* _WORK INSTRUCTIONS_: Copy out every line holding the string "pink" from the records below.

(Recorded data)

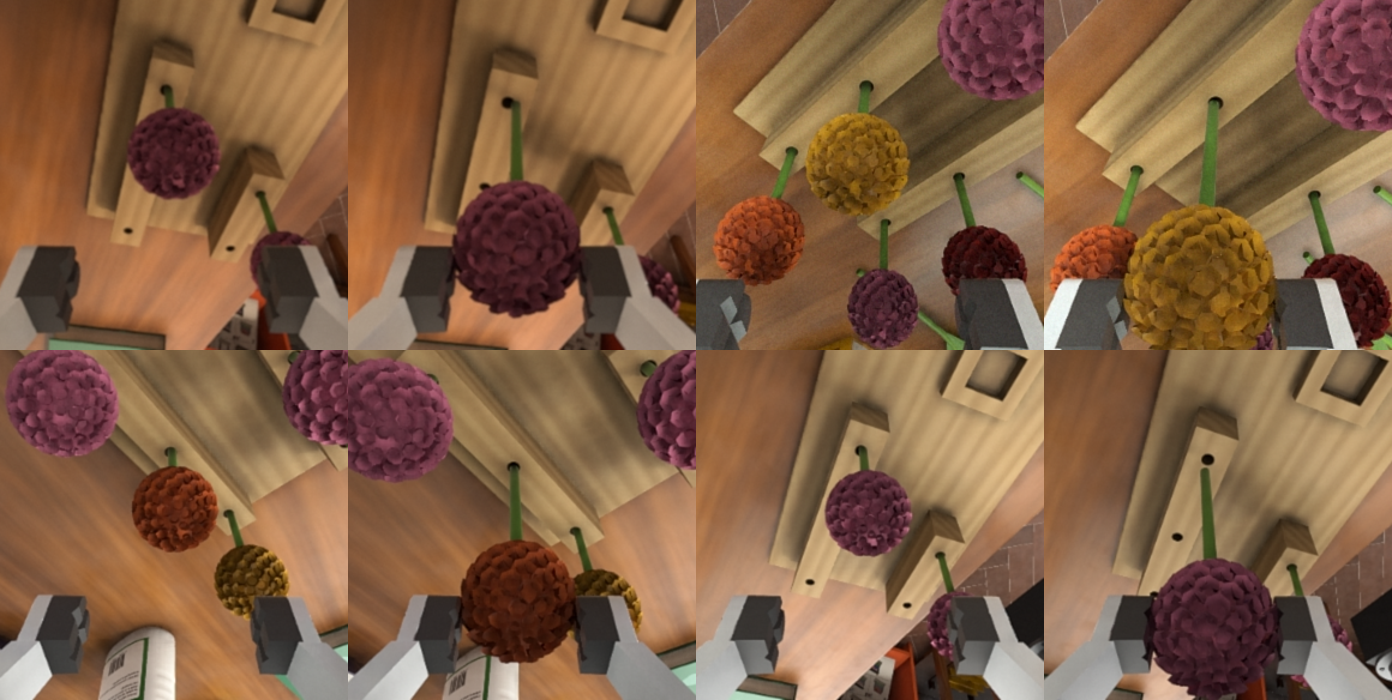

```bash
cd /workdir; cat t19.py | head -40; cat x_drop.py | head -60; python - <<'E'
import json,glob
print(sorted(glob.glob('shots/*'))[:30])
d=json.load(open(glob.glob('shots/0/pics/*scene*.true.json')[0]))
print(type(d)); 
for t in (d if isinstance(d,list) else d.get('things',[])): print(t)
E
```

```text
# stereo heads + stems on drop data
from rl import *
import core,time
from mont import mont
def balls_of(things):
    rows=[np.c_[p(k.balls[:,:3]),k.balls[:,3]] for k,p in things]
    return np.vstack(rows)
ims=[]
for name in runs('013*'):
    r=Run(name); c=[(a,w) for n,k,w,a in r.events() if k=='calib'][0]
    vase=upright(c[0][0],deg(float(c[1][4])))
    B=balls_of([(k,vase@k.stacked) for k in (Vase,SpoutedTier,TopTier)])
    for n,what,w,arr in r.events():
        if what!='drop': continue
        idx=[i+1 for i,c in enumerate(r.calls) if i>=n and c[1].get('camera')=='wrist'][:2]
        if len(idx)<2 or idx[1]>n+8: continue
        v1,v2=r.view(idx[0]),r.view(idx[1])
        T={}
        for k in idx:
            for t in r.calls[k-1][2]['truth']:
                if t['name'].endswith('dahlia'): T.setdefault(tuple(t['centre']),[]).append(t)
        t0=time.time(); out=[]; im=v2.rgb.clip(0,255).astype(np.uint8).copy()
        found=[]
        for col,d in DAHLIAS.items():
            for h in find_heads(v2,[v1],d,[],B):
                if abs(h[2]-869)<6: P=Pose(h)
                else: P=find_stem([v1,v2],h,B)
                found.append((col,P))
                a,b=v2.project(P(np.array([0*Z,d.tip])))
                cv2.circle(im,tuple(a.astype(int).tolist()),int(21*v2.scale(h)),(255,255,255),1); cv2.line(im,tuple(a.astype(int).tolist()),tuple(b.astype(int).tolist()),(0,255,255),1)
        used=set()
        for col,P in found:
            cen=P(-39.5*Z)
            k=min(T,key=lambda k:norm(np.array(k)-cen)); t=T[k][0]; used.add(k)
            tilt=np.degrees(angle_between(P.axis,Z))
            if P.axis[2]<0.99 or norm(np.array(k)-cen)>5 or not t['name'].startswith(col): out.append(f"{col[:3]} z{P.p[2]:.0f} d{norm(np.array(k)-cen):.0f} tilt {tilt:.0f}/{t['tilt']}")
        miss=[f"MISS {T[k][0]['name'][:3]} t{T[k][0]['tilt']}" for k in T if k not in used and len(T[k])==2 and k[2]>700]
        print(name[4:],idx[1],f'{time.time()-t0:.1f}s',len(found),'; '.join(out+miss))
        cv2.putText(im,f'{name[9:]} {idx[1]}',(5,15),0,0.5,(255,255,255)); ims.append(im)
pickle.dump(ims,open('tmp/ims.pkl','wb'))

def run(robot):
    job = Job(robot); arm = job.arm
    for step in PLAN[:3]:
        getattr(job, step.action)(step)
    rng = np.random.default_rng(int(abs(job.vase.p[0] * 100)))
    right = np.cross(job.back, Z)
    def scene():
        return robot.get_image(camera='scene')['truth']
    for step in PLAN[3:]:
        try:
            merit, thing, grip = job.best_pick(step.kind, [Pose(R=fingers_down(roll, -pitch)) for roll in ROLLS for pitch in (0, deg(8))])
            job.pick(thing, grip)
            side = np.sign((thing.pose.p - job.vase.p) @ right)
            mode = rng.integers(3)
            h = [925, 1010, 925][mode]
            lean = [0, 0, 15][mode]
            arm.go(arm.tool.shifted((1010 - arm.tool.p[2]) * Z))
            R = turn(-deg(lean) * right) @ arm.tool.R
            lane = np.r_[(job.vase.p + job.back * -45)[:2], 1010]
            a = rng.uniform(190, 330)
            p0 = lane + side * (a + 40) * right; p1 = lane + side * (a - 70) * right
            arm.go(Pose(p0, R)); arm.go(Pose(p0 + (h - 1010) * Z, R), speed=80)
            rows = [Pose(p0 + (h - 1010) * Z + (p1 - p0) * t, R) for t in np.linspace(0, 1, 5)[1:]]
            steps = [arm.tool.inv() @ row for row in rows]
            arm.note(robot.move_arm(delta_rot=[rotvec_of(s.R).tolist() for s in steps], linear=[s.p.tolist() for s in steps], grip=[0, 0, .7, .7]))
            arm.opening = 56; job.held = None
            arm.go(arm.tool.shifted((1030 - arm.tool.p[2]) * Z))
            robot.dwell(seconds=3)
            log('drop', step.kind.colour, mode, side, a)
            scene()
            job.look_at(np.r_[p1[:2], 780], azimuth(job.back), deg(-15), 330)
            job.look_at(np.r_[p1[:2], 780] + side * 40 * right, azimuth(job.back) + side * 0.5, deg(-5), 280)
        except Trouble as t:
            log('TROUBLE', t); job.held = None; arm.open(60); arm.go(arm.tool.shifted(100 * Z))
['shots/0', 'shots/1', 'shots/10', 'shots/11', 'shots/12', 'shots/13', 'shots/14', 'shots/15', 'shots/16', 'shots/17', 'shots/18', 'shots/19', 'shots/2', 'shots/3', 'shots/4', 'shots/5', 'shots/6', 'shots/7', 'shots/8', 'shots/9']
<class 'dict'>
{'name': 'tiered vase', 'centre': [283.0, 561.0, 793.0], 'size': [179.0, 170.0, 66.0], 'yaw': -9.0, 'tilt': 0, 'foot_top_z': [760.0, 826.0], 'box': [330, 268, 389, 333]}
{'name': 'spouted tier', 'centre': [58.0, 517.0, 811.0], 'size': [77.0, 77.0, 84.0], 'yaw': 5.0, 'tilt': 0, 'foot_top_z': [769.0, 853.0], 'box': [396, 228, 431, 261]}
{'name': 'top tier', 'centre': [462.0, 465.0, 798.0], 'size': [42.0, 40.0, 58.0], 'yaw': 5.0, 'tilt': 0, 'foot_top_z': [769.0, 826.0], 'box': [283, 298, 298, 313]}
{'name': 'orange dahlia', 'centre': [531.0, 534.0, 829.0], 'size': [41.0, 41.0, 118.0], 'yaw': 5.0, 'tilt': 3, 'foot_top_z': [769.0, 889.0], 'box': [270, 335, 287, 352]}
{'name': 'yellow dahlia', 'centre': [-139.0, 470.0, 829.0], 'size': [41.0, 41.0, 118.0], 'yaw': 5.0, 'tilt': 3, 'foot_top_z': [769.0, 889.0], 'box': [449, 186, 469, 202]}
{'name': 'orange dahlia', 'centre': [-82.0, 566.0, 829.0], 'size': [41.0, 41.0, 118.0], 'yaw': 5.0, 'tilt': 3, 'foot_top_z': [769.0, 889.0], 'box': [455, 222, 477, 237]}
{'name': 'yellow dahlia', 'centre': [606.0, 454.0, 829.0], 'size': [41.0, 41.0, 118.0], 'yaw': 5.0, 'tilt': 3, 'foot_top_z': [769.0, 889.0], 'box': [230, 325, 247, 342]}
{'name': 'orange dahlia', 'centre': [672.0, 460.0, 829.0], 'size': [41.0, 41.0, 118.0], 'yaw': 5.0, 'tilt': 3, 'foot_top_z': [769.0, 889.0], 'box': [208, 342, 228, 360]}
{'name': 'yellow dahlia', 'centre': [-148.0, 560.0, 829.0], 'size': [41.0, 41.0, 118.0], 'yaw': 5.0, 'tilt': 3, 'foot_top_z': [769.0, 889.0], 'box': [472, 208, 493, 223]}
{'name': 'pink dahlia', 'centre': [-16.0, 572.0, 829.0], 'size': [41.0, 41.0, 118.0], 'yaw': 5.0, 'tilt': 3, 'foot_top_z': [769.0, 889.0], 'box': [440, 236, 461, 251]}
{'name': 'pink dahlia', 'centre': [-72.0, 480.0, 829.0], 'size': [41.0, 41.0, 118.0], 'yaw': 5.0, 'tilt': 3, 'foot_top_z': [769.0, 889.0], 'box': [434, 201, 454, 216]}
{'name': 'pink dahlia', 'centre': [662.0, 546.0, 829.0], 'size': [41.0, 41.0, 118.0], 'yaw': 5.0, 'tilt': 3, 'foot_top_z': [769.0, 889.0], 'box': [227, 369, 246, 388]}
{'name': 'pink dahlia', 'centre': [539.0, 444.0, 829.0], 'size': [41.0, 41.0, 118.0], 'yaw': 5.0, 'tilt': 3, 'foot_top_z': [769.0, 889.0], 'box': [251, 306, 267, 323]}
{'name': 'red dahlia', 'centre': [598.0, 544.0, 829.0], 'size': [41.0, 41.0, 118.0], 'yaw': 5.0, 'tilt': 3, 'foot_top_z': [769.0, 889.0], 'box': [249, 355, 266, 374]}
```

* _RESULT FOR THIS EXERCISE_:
{'name': 'pink dahlia', 'centre': [-16.0, 572.0, 829.0], 'size': [41.0, 41.0, 118.0], 'yaw': 5.0, 'tilt': 3, 'foot_top_z': [769.0, 889.0], 'box': [440, 236, 461, 251]}
{'name': 'pink dahlia', 'centre': [-72.0, 480.0, 829.0], 'size': [41.0, 41.0, 118.0], 'yaw': 5.0, 'tilt': 3, 'foot_top_z': [769.0, 889.0], 'box': [434, 201, 454, 216]}
{'name': 'pink dahlia', 'centre': [662.0, 546.0, 829.0], 'size': [41.0, 41.0, 118.0], 'yaw': 5.0, 'tilt': 3, 'foot_top_z': [769.0, 889.0], 'box': [227, 369, 246, 388]}
{'name': 'pink dahlia', 'centre': [539.0, 444.0, 829.0], 'size': [41.0, 41.0, 118.0], 'yaw': 5.0, 'tilt': 3, 'foot_top_z': [769.0, 889.0], 'box': [251, 306, 267, 323]}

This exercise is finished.